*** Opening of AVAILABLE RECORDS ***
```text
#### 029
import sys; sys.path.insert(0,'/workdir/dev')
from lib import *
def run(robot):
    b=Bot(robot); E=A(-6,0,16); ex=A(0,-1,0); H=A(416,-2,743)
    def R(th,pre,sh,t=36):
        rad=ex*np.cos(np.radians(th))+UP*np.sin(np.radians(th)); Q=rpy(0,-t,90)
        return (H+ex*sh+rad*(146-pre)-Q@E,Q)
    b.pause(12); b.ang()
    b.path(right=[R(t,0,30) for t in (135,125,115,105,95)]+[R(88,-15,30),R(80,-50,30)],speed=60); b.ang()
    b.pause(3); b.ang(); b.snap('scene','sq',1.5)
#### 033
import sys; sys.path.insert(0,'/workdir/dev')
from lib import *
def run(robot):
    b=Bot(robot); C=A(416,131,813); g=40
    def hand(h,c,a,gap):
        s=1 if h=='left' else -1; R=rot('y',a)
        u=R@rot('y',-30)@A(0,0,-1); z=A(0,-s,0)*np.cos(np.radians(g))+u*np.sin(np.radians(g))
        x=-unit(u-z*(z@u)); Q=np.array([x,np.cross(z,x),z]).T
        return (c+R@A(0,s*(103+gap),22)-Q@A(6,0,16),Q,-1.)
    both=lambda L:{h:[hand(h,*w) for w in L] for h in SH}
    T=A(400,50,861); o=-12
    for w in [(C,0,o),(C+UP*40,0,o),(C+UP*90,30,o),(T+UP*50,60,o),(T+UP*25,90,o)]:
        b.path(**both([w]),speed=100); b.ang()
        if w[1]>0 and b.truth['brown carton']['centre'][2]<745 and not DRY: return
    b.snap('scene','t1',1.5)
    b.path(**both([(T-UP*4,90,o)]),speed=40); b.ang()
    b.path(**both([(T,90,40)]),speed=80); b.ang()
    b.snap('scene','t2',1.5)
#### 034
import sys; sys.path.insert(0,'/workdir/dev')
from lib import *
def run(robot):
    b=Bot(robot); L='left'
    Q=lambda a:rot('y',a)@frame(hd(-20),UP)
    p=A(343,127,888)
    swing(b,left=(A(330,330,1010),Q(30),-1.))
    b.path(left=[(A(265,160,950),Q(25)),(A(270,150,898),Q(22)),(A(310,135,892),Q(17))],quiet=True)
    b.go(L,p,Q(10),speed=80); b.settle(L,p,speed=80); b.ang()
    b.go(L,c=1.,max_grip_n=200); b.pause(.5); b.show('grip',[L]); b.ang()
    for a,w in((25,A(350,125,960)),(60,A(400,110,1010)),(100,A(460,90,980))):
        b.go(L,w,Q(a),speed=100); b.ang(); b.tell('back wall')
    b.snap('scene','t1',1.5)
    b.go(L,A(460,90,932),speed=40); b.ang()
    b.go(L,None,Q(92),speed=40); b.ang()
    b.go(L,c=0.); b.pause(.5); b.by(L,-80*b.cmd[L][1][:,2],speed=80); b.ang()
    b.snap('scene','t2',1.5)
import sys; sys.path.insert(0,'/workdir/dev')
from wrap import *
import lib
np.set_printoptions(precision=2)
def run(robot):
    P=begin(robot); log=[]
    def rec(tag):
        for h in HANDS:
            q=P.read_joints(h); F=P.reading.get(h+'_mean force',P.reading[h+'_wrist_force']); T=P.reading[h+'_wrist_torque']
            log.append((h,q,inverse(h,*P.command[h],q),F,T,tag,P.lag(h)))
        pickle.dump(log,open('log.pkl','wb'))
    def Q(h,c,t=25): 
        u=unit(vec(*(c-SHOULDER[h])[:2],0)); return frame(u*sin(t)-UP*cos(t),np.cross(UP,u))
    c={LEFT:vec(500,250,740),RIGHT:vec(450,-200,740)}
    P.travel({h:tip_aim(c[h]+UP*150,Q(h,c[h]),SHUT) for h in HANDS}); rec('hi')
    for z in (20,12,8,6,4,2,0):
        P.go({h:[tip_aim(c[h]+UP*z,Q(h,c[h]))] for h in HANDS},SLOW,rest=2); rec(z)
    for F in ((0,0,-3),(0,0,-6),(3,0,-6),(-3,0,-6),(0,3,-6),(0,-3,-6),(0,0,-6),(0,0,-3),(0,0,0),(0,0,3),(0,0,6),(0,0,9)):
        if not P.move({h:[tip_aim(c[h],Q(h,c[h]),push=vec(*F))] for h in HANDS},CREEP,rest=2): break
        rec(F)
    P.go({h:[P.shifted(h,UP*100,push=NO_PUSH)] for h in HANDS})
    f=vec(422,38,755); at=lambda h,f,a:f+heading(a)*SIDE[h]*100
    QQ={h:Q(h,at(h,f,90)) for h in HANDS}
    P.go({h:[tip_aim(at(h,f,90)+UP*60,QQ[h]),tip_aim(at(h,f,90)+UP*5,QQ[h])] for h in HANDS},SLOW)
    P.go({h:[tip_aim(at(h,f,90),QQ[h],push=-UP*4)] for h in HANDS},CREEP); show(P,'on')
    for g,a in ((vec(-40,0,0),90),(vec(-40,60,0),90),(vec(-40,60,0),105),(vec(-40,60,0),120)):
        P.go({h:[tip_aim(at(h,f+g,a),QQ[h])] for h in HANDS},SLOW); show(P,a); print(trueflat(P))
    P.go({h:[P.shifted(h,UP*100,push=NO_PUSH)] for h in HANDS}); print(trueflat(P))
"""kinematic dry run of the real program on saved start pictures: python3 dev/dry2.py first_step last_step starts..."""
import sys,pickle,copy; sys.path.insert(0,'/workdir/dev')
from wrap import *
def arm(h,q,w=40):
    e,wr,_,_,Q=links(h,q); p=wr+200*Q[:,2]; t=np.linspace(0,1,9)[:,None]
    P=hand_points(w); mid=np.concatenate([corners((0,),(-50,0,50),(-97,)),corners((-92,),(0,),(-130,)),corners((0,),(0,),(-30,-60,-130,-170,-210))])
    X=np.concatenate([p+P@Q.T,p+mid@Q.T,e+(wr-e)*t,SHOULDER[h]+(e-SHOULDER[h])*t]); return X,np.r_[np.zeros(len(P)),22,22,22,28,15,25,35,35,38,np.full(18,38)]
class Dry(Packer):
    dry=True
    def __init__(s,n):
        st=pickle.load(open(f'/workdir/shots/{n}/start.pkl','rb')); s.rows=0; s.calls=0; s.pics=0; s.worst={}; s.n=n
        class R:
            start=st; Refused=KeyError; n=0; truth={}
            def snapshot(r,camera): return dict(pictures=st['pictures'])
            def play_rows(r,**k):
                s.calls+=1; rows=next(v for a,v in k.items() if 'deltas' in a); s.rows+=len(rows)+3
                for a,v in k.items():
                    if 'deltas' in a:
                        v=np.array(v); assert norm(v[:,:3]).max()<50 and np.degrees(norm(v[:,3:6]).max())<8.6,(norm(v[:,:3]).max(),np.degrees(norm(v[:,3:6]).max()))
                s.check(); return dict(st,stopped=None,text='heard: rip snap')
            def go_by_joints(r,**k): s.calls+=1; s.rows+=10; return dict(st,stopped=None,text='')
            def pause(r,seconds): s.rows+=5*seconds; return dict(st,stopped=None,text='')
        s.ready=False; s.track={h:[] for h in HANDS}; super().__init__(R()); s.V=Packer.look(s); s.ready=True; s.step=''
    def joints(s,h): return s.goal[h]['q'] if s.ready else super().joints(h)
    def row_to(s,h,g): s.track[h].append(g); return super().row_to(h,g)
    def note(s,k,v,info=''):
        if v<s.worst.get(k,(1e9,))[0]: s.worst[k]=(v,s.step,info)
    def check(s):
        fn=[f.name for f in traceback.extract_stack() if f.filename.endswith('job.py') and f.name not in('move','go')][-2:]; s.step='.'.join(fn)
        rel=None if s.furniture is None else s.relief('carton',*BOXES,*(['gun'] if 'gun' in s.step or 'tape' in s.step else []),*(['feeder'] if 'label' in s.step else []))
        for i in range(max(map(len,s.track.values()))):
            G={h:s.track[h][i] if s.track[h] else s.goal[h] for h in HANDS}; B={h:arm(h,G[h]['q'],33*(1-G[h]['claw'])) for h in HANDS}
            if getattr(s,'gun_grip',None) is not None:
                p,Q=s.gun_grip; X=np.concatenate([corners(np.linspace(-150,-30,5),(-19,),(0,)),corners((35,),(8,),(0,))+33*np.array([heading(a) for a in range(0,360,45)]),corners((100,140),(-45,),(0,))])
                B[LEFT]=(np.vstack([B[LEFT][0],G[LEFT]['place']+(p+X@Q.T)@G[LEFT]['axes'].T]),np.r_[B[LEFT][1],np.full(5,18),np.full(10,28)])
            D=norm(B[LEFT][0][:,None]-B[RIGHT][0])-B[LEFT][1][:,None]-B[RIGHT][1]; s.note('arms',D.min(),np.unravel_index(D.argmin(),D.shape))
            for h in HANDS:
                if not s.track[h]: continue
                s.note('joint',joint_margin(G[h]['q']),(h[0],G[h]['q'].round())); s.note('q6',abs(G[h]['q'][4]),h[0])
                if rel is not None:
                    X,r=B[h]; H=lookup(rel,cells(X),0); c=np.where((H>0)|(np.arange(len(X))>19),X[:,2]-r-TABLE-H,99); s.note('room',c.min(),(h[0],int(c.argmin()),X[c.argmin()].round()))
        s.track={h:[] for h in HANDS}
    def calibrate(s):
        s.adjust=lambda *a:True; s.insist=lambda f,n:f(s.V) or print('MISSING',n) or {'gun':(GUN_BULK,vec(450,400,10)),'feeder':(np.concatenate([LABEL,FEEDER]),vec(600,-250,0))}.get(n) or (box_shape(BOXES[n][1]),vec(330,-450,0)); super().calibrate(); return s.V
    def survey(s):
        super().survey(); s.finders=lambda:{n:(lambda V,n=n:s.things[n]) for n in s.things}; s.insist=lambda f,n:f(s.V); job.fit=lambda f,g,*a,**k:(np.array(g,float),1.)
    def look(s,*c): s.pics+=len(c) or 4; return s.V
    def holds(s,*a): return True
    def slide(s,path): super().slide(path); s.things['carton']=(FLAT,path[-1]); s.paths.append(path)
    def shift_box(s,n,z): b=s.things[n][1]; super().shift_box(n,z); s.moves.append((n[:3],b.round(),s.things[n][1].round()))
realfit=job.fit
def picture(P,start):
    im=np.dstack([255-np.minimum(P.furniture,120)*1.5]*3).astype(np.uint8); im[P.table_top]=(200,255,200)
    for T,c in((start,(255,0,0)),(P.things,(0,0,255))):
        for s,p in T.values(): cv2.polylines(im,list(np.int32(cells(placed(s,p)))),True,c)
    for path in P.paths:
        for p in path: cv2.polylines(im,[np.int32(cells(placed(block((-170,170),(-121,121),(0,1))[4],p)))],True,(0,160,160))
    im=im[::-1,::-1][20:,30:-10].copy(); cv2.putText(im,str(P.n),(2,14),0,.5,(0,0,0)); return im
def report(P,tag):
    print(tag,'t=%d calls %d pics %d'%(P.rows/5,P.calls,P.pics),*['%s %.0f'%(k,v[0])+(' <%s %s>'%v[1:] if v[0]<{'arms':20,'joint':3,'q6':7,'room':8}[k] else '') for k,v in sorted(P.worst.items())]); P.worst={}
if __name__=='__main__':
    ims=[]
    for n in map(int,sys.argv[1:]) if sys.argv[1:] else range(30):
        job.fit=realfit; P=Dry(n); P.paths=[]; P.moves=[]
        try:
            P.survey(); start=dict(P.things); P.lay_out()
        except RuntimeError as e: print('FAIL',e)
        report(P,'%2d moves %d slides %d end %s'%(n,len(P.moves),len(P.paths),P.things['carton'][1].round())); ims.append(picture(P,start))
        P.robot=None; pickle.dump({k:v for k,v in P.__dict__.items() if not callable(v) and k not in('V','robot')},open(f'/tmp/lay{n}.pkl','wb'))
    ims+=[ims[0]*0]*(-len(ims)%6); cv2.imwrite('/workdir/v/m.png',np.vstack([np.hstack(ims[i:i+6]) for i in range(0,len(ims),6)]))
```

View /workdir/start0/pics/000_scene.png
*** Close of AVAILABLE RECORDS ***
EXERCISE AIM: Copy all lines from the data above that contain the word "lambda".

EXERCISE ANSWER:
    both=lambda L:{h:[hand(h,*w) for w in L] for h in SH}
    Q=lambda a:rot('y',a)@frame(hd(-20),UP)
    f=vec(422,38,755); at=lambda h,f,a:f+heading(a)*SIDE[h]*100
        s.adjust=lambda *a:True; s.insist=lambda f,n:f(s.V) or print('MISSING',n) or {'gun':(GUN_BULK,vec(450,400,10)),'feeder':(np.concatenate([LABEL,FEEDER]),vec(600,-250,0))}.get(n) or (box_shape(BOXES[n][1]),vec(330,-450,0)); super().calibrate(); return s.V
        super().survey(); s.finders=lambda:{n:(lambda V,n=n:s.things[n]) for n in s.things}; s.insist=lambda f,n:f(s.V); job.fit=lambda f,g,*a,**k:(np.array(g,float),1.)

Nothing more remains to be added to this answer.